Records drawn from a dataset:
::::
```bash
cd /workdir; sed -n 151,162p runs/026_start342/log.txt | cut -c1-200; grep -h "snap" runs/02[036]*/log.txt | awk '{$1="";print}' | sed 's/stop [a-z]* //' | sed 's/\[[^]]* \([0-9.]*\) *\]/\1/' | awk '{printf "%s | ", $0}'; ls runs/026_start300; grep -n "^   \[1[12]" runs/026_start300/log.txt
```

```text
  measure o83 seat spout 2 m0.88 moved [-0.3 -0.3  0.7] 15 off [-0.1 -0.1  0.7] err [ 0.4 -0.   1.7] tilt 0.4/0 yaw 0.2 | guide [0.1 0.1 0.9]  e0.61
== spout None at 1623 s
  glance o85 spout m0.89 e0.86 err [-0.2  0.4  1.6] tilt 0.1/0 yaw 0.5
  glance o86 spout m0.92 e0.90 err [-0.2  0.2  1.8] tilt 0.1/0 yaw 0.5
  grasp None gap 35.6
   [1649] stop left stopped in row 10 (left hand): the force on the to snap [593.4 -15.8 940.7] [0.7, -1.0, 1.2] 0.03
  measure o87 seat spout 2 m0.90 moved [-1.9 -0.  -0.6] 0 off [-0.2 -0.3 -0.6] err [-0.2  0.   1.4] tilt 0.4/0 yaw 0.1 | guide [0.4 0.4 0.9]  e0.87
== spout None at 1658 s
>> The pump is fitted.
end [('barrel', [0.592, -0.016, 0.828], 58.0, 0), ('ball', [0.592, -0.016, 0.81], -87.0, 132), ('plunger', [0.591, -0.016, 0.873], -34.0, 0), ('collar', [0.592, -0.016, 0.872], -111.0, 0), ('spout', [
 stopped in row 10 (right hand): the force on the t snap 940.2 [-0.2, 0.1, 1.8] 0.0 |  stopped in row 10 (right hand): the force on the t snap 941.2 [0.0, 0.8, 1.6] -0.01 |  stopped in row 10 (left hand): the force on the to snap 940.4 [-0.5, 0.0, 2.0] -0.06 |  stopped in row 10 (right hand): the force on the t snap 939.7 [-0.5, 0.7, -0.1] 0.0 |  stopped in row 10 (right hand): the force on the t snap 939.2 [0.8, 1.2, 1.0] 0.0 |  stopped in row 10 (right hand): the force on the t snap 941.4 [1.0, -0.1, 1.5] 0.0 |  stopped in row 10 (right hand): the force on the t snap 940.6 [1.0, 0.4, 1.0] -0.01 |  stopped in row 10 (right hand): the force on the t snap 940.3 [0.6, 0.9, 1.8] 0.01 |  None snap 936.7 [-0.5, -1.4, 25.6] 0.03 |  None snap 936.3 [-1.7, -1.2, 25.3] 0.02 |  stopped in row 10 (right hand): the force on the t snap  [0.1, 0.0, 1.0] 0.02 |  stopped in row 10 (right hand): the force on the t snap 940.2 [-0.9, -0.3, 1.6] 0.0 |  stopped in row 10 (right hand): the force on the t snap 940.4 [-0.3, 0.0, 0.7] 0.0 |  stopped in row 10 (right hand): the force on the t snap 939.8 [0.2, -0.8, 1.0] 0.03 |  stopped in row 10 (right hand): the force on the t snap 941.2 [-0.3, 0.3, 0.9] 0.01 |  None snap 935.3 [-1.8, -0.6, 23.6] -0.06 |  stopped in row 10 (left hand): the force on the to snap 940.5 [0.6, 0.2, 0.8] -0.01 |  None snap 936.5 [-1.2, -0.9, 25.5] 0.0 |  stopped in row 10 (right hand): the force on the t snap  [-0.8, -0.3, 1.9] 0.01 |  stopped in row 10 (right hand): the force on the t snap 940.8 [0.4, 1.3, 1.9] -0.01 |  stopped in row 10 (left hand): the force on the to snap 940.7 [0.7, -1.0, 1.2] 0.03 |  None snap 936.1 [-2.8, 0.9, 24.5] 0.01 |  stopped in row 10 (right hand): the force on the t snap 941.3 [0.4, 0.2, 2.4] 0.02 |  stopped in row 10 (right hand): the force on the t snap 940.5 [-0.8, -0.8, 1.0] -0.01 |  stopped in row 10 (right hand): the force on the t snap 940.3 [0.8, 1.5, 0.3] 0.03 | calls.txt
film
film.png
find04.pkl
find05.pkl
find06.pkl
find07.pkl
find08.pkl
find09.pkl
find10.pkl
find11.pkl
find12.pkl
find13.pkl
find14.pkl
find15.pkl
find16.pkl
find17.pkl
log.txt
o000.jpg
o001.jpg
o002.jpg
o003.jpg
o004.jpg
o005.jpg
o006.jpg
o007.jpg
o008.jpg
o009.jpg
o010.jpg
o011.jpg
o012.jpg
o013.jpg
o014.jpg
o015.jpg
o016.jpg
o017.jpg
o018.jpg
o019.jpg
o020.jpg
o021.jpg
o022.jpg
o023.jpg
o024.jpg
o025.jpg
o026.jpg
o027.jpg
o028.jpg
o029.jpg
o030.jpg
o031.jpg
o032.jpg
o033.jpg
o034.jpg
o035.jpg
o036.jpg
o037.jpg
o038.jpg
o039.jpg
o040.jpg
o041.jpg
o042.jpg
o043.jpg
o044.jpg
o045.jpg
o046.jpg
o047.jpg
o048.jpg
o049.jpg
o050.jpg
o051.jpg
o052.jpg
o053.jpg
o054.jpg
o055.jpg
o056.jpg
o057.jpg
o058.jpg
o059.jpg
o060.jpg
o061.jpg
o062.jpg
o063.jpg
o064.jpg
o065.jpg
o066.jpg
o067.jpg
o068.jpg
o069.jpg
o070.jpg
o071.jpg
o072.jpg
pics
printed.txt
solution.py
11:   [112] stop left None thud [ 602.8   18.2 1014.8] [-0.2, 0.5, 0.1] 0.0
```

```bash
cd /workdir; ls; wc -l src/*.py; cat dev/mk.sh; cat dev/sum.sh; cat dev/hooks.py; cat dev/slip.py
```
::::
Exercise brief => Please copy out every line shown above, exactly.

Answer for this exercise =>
```bash
cd /workdir; sed -n 151,162p runs/026_start342/log.txt | cut -c1-200; grep -h "snap" runs/02[036]*/log.txt | awk '{$1="";print}' | sed 's/stop [a-z]* //' | sed 's/\[[^]]* \([0-9.]*\) *\]/\1/' | awk '{printf "%s | ", $0}'; ls runs/026_start300; grep -n "^   \[1[12]" runs/026_start300/log.txt
```

```text
  measure o83 seat spout 2 m0.88 moved [-0.3 -0.3  0.7] 15 off [-0.1 -0.1  0.7] err [ 0.4 -0.   1.7] tilt 0.4/0 yaw 0.2 | guide [0.1 0.1 0.9]  e0.61
== spout None at 1623 s
  glance o85 spout m0.89 e0.86 err [-0.2  0.4  1.6] tilt 0.1/0 yaw 0.5
  glance o86 spout m0.92 e0.90 err [-0.2  0.2  1.8] tilt 0.1/0 yaw 0.5
  grasp None gap 35.6
   [1649] stop left stopped in row 10 (left hand): the force on the to snap [593.4 -15.8 940.7] [0.7, -1.0, 1.2] 0.03
  measure o87 seat spout 2 m0.90 moved [-1.9 -0.  -0.6] 0 off [-0.2 -0.3 -0.6] err [-0.2  0.   1.4] tilt 0.4/0 yaw 0.1 | guide [0.4 0.4 0.9]  e0.87
== spout None at 1658 s
>> The pump is fitted.
end [('barrel', [0.592, -0.016, 0.828], 58.0, 0), ('ball', [0.592, -0.016, 0.81], -87.0, 132), ('plunger', [0.591, -0.016, 0.873], -34.0, 0), ('collar', [0.592, -0.016, 0.872], -111.0, 0), ('spout', [
 stopped in row 10 (right hand): the force on the t snap 940.2 [-0.2, 0.1, 1.8] 0.0 |  stopped in row 10 (right hand): the force on the t snap 941.2 [0.0, 0.8, 1.6] -0.01 |  stopped in row 10 (left hand): the force on the to snap 940.4 [-0.5, 0.0, 2.0] -0.06 |  stopped in row 10 (right hand): the force on the t snap 939.7 [-0.5, 0.7, -0.1] 0.0 |  stopped in row 10 (right hand): the force on the t snap 939.2 [0.8, 1.2, 1.0] 0.0 |  stopped in row 10 (right hand): the force on the t snap 941.4 [1.0, -0.1, 1.5] 0.0 |  stopped in row 10 (right hand): the force on the t snap 940.6 [1.0, 0.4, 1.0] -0.01 |  stopped in row 10 (right hand): the force on the t snap 940.3 [0.6, 0.9, 1.8] 0.01 |  None snap 936.7 [-0.5, -1.4, 25.6] 0.03 |  None snap 936.3 [-1.7, -1.2, 25.3] 0.02 |  stopped in row 10 (right hand): the force on the t snap  [0.1, 0.0, 1.0] 0.02 |  stopped in row 10 (right hand): the force on the t snap 940.2 [-0.9, -0.3, 1.6] 0.0 |  stopped in row 10 (right hand): the force on the t snap 940.4 [-0.3, 0.0, 0.7] 0.0 |  stopped in row 10 (right hand): the force on the t snap 939.8 [0.2, -0.8, 1.0] 0.03 |  stopped in row 10 (right hand): the force on the t snap 941.2 [-0.3, 0.3, 0.9] 0.01 |  None snap 935.3 [-1.8, -0.6, 23.6] -0.06 |  stopped in row 10 (left hand): the force on the to snap 940.5 [0.6, 0.2, 0.8] -0.01 |  None snap 936.5 [-1.2, -0.9, 25.5] 0.0 |  stopped in row 10 (right hand): the force on the t snap  [-0.8, -0.3, 1.9] 0.01 |  stopped in row 10 (right hand): the force on the t snap 940.8 [0.4, 1.3, 1.9] -0.01 |  stopped in row 10 (left hand): the force on the to snap 940.7 [0.7, -1.0, 1.2] 0.03 |  None snap 936.1 [-2.8, 0.9, 24.5] 0.01 |  stopped in row 10 (right hand): the force on the t snap 941.3 [0.4, 0.2, 2.4] 0.02 |  stopped in row 10 (right hand): the force on the t snap 940.5 [-0.8, -0.8, 1.0] -0.01 |  stopped in row 10 (right hand): the force on the t snap 940.3 [0.8, 1.5, 0.3] 0.03 | calls.txt
film
film.png
find04.pkl
find05.pkl
find06.pkl
find07.pkl
find08.pkl
find09.pkl
find10.pkl
find11.pkl
find12.pkl
find13.pkl
find14.pkl
find15.pkl
find16.pkl
find17.pkl
log.txt
o000.jpg
o001.jpg
o002.jpg
o003.jpg
o004.jpg
o005.jpg
o006.jpg
o007.jpg
o008.jpg
o009.jpg
o010.jpg
o011.jpg
o012.jpg
o013.jpg
o014.jpg
o015.jpg
o016.jpg
o017.jpg
o018.jpg
o019.jpg
o020.jpg
o021.jpg
o022.jpg
o023.jpg
o024.jpg
o025.jpg
o026.jpg
o027.jpg
o028.jpg
o029.jpg
o030.jpg
o031.jpg
o032.jpg
o033.jpg
o034.jpg
o035.jpg
o036.jpg
o037.jpg
o038.jpg
o039.jpg
o040.jpg
o041.jpg
o042.jpg
o043.jpg
o044.jpg
o045.jpg
o046.jpg
o047.jpg
o048.jpg
o049.jpg
o050.jpg
o051.jpg
o052.jpg
o053.jpg
o054.jpg
o055.jpg
o056.jpg
o057.jpg
o058.jpg
o059.jpg
o060.jpg
o061.jpg
o062.jpg
o063.jpg
o064.jpg
o065.jpg
o066.jpg
o067.jpg
o068.jpg
o069.jpg
o070.jpg
o071.jpg
o072.jpg
pics
printed.txt
solution.py
11:   [112] stop left None thud [ 602.8   18.2 1014.8] [-0.2, 0.5, 0.1] 0.0
```

```bash
cd /workdir; ls; wc -l src/*.py; cat dev/mk.sh; cat dev/sum.sh; cat dev/hooks.py; cat dev/slip.py
```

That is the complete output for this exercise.